The Northern Alliance was on a roll. By late Tuesday (Afghan time) it seemed to be pressing onward without stopping for a breather. Opposition fighters were said to be advancing eastward from Kabul along the main highway toward Jalalabad, a key Afghan city not far from the Pakistan border. And in the southern outpost of Kandahar, the traditional seat of Taliban power, eyewitnesses said some–but not all–Taliban fighters had packed up their weapons and evacuated in vehicles toward Uruzgan, the home province of Taliban leader Mullah Mohammed Omar.
A welter of unconfirmed reports speculated that fighting had erupted in Kandahar itself, that the city had fallen–and even that Mullah Omar had fled the country. None of these rumors could be independently corroborated, but the Reuters news agency said Tuesday that Mullah Omar had urged his fighters not to behave “like a slaughtered chicken which falls and dies.” “You should regroup yourselves, resist and fight,” the Taliban leader was quoted as saying in a Pashto-language radio address monitored by the Pakistan-based Afghan Islamic Press.
It is not yet clear whether the Taliban retreat represented a decisive loss of morale or an orderly withdrawal that may be the first stage in a new phase of guerrilla war. What is clear, however, is that the spectacularly speedy Northern Alliance offensive has left a worrisome political vacuum in Kabul.
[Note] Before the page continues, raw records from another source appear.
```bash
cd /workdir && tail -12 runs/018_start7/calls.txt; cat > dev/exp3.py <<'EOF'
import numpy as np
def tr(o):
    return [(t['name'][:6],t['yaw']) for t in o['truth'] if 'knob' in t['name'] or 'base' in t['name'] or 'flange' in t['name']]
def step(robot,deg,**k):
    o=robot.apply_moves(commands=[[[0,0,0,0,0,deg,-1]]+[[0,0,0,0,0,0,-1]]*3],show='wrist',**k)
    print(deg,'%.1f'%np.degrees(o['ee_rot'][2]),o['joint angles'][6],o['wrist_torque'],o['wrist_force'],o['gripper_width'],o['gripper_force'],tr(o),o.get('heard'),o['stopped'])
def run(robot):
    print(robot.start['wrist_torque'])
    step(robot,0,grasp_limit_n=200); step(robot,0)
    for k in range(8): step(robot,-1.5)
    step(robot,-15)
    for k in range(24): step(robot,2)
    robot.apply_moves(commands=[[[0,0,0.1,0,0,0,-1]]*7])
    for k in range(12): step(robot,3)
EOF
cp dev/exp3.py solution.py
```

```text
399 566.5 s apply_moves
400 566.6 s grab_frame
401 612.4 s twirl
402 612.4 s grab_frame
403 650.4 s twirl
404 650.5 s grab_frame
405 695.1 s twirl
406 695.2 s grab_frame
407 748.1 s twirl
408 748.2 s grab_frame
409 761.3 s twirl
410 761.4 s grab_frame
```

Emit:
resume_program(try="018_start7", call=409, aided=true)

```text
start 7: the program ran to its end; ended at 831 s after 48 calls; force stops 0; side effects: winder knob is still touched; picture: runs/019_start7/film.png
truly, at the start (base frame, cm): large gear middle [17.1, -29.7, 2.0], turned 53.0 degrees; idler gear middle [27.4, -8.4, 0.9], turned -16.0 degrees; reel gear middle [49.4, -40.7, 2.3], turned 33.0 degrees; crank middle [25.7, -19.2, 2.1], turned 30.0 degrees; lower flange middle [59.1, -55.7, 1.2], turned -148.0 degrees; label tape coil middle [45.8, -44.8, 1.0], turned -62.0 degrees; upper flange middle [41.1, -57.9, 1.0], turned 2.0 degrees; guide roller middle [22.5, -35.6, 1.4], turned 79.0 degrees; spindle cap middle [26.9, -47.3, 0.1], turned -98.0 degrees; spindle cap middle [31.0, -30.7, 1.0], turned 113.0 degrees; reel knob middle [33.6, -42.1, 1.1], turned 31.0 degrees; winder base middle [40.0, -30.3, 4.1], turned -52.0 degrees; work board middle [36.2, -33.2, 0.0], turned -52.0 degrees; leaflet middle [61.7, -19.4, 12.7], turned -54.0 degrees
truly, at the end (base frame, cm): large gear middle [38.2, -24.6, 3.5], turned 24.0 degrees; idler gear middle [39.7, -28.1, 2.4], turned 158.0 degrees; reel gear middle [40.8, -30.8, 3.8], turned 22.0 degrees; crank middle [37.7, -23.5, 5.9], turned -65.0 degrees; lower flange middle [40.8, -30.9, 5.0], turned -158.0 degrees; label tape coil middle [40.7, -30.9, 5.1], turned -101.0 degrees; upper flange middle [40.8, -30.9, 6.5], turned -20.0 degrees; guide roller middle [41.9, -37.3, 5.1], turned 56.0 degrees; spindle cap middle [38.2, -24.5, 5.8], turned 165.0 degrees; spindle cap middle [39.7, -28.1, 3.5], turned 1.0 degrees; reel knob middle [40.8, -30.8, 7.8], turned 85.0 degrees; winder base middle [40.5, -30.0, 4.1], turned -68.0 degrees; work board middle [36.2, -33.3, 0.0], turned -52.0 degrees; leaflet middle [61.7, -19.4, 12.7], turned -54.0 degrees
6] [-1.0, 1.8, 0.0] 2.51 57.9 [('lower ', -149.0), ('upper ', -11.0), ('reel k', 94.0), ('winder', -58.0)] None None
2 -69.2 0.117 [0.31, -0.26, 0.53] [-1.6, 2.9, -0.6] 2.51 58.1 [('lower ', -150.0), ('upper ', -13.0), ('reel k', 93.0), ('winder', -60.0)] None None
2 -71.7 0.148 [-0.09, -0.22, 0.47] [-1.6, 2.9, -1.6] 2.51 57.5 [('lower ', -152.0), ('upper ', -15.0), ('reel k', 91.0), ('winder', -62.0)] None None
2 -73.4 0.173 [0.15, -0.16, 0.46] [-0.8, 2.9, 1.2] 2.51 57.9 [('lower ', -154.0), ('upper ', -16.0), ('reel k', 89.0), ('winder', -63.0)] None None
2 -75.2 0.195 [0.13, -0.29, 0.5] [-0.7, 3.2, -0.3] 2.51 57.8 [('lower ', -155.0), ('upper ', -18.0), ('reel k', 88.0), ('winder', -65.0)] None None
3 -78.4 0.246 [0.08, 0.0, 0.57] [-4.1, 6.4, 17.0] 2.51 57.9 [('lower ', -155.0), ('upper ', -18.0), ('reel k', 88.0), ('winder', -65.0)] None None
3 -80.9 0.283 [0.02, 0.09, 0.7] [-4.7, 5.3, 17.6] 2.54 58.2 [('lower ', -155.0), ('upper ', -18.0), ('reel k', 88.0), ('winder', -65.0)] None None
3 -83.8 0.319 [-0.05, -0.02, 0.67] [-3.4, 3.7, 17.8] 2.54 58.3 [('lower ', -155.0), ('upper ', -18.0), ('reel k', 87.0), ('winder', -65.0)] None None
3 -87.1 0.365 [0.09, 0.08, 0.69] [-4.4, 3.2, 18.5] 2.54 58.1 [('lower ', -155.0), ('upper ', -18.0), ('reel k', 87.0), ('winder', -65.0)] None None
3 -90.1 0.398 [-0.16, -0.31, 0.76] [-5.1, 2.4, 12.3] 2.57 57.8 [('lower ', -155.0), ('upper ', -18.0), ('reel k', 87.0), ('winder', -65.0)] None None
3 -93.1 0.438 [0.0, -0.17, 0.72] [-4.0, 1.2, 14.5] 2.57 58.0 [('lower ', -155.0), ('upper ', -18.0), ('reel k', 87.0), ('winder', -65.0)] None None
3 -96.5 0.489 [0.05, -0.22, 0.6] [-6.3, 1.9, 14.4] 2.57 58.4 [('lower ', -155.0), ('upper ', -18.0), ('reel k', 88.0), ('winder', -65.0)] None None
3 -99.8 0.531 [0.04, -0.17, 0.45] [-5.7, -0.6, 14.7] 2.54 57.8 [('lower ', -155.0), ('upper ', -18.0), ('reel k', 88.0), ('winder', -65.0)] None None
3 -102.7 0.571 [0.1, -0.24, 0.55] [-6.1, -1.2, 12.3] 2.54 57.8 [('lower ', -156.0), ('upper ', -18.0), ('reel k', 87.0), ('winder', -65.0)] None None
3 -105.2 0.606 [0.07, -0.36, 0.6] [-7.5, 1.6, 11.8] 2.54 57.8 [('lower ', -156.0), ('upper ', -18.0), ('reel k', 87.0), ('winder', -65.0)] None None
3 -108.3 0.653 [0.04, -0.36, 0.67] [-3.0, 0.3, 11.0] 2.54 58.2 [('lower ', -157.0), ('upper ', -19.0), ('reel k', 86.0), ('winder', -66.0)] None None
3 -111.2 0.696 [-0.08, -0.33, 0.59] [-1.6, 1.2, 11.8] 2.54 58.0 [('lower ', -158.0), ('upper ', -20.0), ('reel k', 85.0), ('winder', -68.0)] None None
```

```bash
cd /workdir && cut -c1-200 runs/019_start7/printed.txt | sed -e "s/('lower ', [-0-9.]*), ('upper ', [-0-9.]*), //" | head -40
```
Now the urgent problem is how to accelerate the political process of setting up an alternative government before the uncertainty gives rise to anarchy, looting and revenge killings in a repeat of the bloodshed that erupted after the 1992 ouster of the Soviet-backed communist regime in Kabul.
The key to this may lie with anti-Taliban Pashtun commanders both inside and outside Afghanistan, who were scurrying to try to protect Pashtun interests in the wake of the Northern Alliance blitzkrieg. Many Afghans distrust the Northern Alliance because it consists largely of ethnic Uzbeks, Tajiks and Hazaras, whereas Pashtuns–who made up the Taliban–comprise 40 percent of the population and are the largest single ethnic group.
In the Pakistan frontier city of Peshawar, one exiled Pashtun leader, Haji Zaman Ghamsharik, huddled with other commanders from the four provinces of eastern Afghanistan, the area around Jalalabad, in a day-long strategy session Tuesday. “We have sent a delegation to the Taliban authorities in Jalalabad asking them to hand control to us,” Zaman told NEWSWEEK. “If they say yes, we’ll go to Afghanistan immediately to help establish law and order. If they refuse and say no, we’ll go to Afghanistan to fight. Either way, we’re going in.”
Concerns about maintaining law and order were visceral and real. The strategic northern outpost of Mazar-e Sharif fell to the Northern Alliance last Friday, when some men celebrated by shaving their beards and women abandoned their head-to-toe burqas–and even burned them. Most of the residents are Uzbeks, Tajiks and Hazaras with an ethnic affinity with the Northern Alliance fighters, so it was not surprising that the Taliban Pashtuns retreated so swiftly. Still, at least 200 hardcore pro-Taliban mujahedin–mostly Arab, Chechen and Pakistani fighters–were holed up in a school and near an airport, vowing to fight to the death, according to a Taliban official. And unconfirmed reports suggested that hundreds of people had already been killed in the battle for this key northern city. The capture of Kabul seems likely to bring further bloodshed–and greater uncertainty.